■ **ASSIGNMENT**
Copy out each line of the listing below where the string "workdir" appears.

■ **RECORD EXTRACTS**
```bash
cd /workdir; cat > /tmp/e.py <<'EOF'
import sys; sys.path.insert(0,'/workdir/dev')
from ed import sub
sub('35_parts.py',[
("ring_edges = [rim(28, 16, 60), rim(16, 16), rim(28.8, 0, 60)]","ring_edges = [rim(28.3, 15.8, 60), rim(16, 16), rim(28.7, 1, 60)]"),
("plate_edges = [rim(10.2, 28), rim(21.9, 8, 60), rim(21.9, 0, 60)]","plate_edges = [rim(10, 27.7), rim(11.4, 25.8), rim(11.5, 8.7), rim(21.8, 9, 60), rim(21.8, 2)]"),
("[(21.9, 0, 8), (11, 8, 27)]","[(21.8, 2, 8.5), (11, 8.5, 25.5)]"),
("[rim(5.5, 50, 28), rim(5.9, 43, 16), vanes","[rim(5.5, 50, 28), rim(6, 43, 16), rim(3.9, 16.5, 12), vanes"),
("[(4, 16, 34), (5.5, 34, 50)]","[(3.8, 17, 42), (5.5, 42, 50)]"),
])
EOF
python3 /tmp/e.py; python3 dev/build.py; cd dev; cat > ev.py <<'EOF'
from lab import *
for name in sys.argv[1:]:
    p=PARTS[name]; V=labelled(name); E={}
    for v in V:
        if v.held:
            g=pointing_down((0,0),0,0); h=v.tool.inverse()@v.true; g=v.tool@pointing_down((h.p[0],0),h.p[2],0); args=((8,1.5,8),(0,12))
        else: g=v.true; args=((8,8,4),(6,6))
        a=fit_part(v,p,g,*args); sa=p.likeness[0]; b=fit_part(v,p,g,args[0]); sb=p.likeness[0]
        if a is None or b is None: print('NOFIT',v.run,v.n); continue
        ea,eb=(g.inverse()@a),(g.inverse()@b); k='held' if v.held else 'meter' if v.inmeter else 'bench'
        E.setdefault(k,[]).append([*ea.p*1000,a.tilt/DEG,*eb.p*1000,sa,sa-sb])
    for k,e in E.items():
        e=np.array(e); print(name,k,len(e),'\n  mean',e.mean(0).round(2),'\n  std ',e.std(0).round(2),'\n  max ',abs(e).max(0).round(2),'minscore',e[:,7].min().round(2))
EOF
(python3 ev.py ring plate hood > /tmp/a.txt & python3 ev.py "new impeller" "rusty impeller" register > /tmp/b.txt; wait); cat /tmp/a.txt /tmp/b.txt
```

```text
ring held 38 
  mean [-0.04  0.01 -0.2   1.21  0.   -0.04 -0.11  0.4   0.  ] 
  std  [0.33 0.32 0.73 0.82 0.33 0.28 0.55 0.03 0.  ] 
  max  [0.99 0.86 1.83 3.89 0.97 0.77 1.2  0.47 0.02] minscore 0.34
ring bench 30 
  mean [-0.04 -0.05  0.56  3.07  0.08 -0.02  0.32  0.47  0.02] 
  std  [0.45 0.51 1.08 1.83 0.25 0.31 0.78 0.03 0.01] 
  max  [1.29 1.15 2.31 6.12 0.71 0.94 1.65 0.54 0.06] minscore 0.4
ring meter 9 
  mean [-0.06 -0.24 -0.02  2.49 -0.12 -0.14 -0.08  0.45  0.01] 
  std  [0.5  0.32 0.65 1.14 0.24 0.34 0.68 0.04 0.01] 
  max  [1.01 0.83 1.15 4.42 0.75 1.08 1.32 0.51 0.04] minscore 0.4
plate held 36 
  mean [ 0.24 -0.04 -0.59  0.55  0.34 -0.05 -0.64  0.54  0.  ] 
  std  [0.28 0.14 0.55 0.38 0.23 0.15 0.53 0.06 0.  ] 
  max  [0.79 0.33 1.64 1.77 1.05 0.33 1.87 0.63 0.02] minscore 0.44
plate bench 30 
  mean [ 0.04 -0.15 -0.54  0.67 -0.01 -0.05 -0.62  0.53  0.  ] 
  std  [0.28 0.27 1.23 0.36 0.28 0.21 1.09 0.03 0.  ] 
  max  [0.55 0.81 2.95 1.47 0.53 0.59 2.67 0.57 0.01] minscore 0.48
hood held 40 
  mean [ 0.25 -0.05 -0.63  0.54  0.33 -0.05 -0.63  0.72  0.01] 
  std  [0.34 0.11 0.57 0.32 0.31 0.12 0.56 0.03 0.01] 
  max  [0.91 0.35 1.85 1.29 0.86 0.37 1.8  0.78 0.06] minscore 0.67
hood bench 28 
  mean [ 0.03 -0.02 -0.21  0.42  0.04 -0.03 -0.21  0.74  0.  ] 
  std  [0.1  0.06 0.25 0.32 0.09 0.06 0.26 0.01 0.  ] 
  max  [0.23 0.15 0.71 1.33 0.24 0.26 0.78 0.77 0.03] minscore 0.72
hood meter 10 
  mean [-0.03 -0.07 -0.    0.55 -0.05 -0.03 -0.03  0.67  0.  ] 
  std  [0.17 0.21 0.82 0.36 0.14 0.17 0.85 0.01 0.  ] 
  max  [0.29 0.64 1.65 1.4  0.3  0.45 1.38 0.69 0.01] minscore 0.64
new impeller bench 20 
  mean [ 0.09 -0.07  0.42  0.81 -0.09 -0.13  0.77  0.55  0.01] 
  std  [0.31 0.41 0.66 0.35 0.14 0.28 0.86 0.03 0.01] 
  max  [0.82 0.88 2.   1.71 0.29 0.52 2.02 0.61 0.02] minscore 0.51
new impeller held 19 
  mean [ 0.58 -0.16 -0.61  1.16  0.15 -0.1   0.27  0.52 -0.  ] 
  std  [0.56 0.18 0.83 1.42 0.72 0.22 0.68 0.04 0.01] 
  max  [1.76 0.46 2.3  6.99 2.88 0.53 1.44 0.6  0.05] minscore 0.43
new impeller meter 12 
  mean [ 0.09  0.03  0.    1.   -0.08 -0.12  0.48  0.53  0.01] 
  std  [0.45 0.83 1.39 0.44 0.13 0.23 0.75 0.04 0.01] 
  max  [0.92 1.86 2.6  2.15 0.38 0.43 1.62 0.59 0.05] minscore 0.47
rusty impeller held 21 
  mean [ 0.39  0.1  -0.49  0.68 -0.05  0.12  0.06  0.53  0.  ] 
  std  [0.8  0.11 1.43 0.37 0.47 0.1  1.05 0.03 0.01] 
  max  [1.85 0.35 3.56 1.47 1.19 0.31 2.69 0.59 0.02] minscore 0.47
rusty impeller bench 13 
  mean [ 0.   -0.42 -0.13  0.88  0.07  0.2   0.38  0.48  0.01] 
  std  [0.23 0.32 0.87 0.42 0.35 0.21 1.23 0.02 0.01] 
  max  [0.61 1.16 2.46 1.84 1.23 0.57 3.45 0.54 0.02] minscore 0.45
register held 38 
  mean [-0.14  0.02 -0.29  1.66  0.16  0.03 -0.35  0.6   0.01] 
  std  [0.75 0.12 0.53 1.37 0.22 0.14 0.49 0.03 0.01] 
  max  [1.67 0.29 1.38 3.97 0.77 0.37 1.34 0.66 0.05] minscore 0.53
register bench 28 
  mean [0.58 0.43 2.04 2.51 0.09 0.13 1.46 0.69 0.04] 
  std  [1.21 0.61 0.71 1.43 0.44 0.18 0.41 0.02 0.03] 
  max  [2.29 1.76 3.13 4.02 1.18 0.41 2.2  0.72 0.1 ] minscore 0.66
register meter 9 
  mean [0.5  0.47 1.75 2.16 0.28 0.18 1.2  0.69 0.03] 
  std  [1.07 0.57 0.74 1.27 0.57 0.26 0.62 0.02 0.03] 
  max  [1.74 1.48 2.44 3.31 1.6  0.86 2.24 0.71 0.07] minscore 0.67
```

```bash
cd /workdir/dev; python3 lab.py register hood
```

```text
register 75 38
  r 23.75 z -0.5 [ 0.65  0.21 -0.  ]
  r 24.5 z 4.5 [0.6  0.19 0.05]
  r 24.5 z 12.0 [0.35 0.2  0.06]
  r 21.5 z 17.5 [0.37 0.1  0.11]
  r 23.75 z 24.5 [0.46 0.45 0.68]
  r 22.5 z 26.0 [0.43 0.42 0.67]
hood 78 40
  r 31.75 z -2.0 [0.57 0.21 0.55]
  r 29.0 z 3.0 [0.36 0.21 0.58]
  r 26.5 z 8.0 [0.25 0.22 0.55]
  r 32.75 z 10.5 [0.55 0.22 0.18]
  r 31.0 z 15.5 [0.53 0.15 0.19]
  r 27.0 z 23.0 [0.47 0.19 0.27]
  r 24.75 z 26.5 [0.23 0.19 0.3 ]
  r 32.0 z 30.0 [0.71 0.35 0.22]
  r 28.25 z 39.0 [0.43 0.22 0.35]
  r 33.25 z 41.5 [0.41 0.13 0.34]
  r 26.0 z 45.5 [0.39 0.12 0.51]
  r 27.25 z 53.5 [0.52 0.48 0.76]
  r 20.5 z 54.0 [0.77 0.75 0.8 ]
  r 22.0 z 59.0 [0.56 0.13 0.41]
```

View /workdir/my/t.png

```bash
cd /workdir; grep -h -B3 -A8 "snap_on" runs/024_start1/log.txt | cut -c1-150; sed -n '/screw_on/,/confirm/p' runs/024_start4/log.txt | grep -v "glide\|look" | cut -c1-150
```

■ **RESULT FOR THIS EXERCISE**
cd /workdir; cat > /tmp/e.py <<'EOF'
import sys; sys.path.insert(0,'/workdir/dev')
cd /workdir/dev; python3 lab.py register hood
View /workdir/my/t.png
cd /workdir; grep -h -B3 -A8 "snap_on" runs/024_start1/log.txt | cut -c1-150; sed -n '/screw_on/,/confirm/p' runs/024_start4/log.txt | grep -v "glide\|look" | cut -c1-150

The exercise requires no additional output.